FAR
ROCKAWAY, NY— Yeshiva Darchei Torah was privileged to welcome the
Honorable Betsy DeVos, the secretary of education of the United States,
for a tour
of its campus on Wednesday morning. Ms. DeVos made history as the
first-ever head of the federal Department of Education to visit a
yeshiva since the cabinet-level post was established in 1980.
Secretary
DeVos, a lifelong champion of school choice, was led on a panoramic
tour of Yeshiva Darchei Torah’s 9-acre campus that showcased several
salient
aspects of the Yeshiva’s world-renowned educational experience.

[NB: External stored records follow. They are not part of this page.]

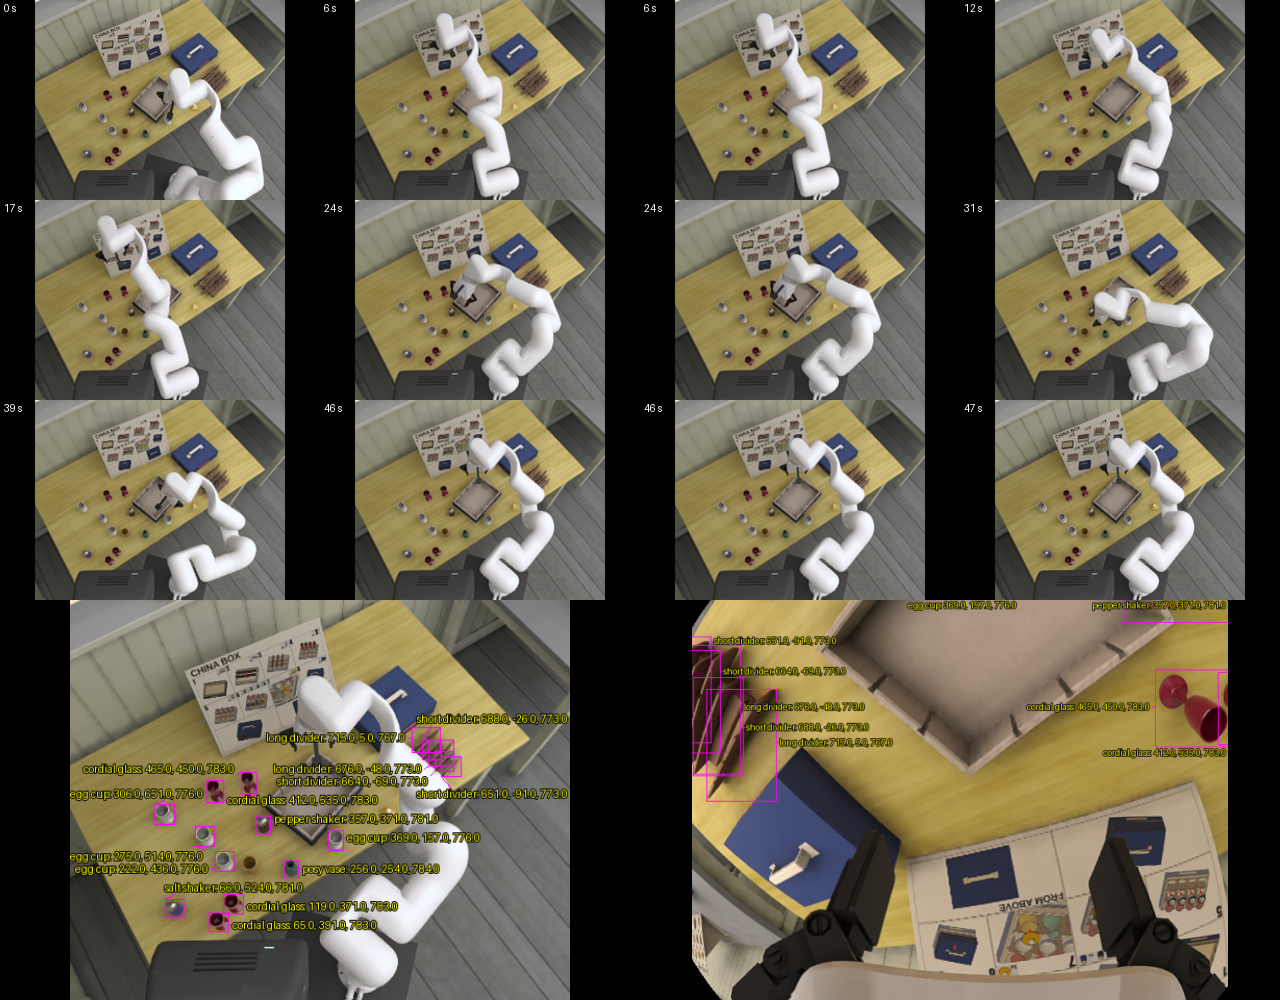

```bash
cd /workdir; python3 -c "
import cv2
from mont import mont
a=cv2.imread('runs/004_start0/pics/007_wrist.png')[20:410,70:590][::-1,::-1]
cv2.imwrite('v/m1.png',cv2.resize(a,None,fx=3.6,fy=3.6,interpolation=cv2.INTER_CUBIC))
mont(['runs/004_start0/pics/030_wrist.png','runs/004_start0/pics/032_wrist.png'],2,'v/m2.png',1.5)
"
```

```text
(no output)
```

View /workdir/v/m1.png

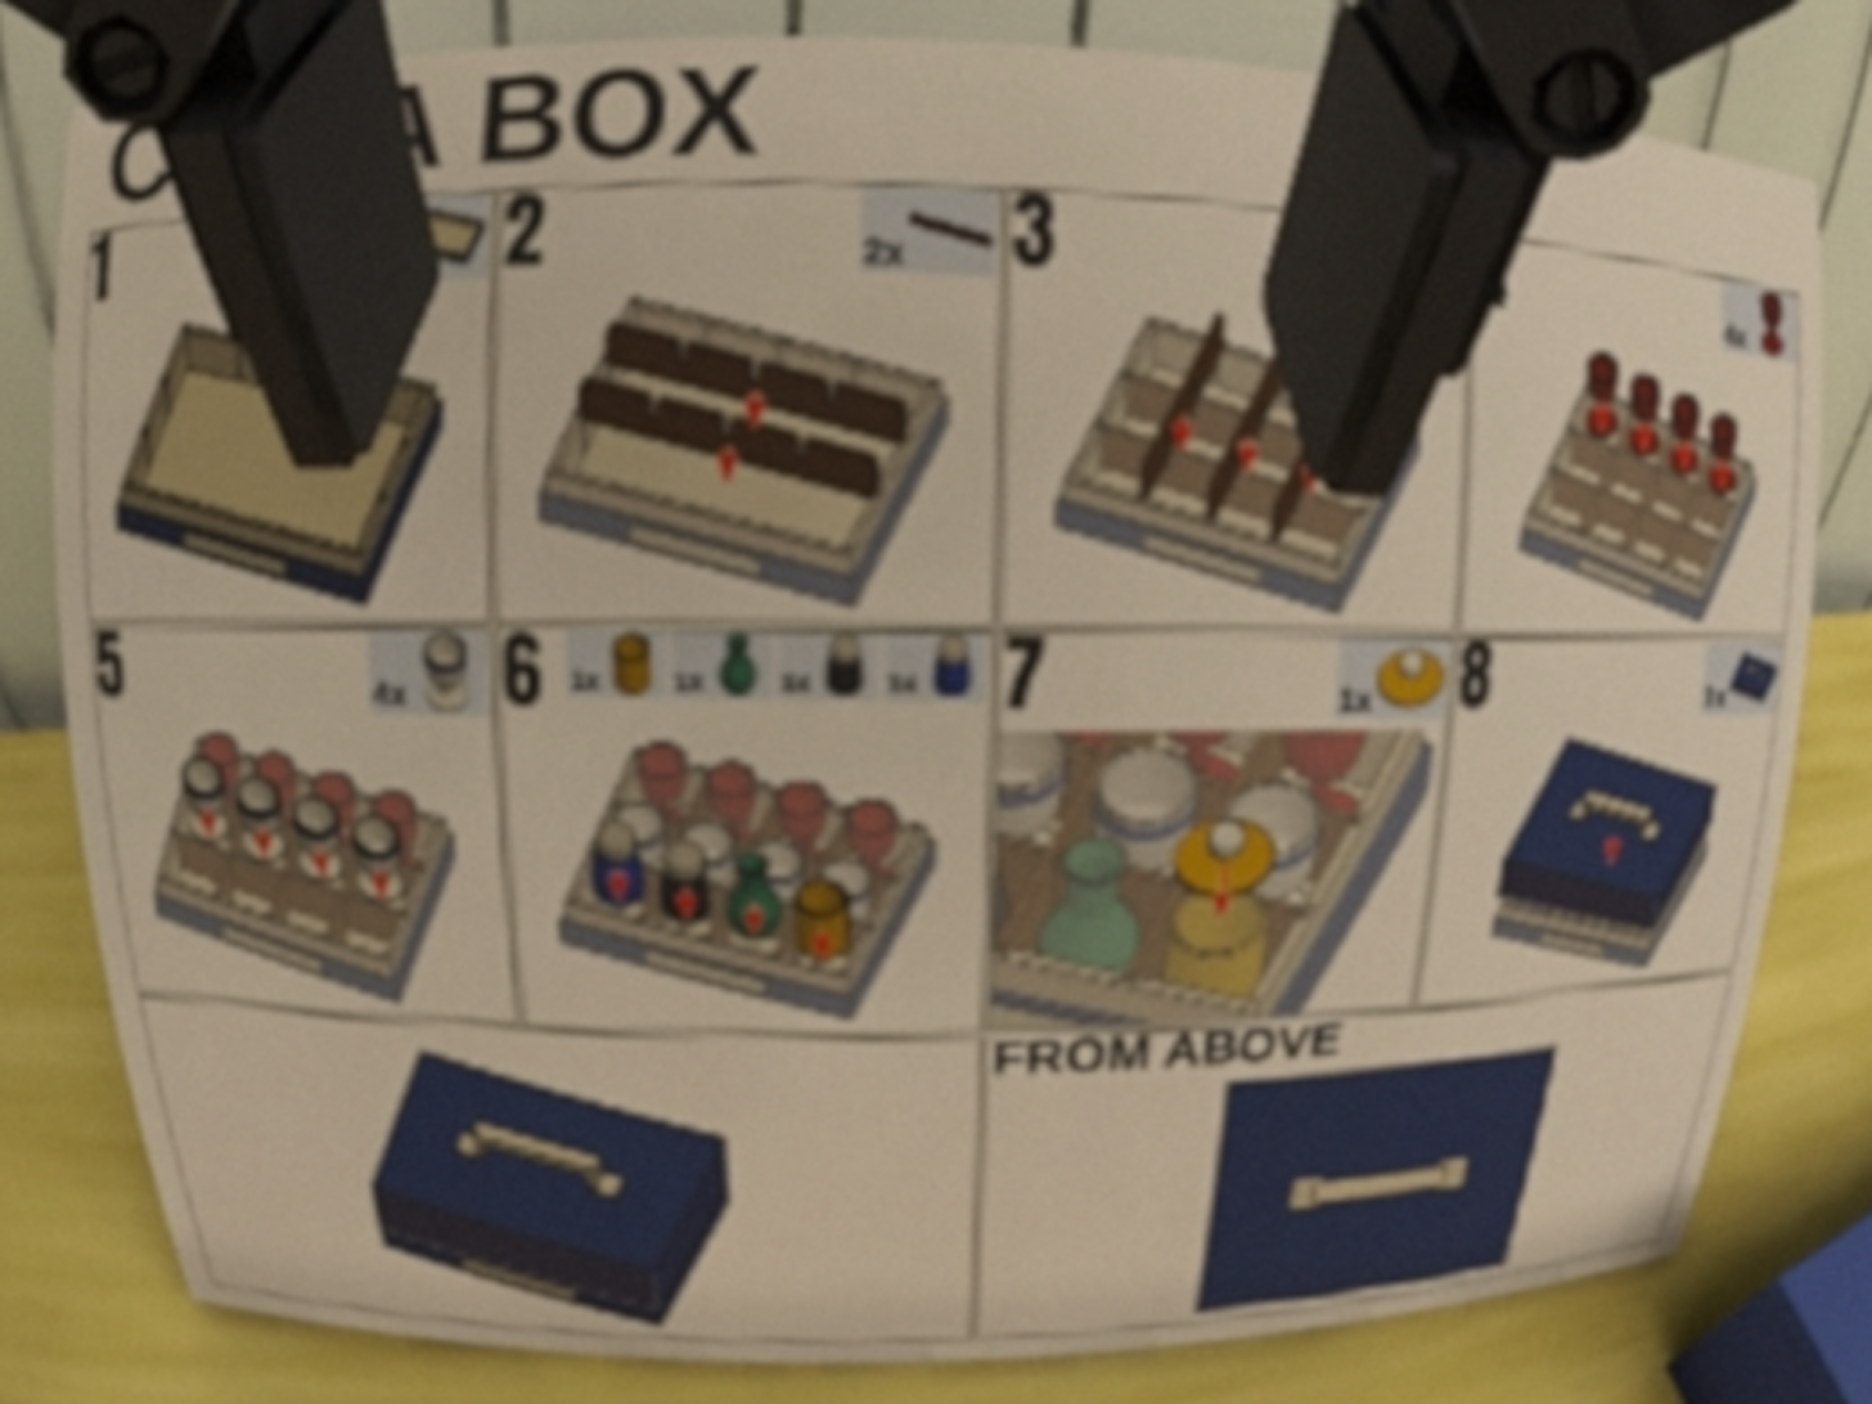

Accompanying her were Rabbi Yaakov Bender, rosh hayeshiva; Mr. Ronald
Lowinger, president; Rabbi Moshe Bender, associate dean; Rabbi Eli
Biegeleisen, director of community engagement; and Rabbis
Chaim Dovid Zwiebel and Abba Cohen of Agudath Israel of America.
The
first stop was a third-grade classroom, where the rebbi was in the
midst of a lesson on the shivas haminim. Using props from plastic fruit
to freshly
baked cookies, the rebbi ensured that the lesson came to life—and
Secretary DeVos clearly enjoyed following along. She was shown the
room’s SMART Board, one of many throughout the building, as an example
of the Yeshiva’s successful integration of technology
in the classroom.
Further
down the hallway, Ms. DeVos entered the Yeshiva’s Willens Literacy
Library, where she sat down and joined the fourth grade boys in learning
about
poetry.
The
Secretary’s next stop was to one of the crown jewels of Yeshiva Darchei
Torah, the Rabenstein Learning Center, where she witnessed some of the
300
students with special-education needs who regularly receive tutoring,
therapy and self-contained classroom instruction within the school
setting.
After
stopping in on a sixth grade class that was studying Gemara, the tour
moved across the campus to the Weiss Vocational Center, a trailblazing
program
where a select cadre of Mesivta students spend part of their afternoons
learning trades such as carpentry, plumbing, electrical contracting and
home wiring—in addition to a core curriculum that includes math,
sciences and language arts. The Secretary was shown
a fully-functioning bathroom built from top-to-bottom by the students
and watched as a talmid soldered an iron pipe. Another talmid presented
her with a gift: a skillfully hand-crafted wooden cutting board with an
American flag motif.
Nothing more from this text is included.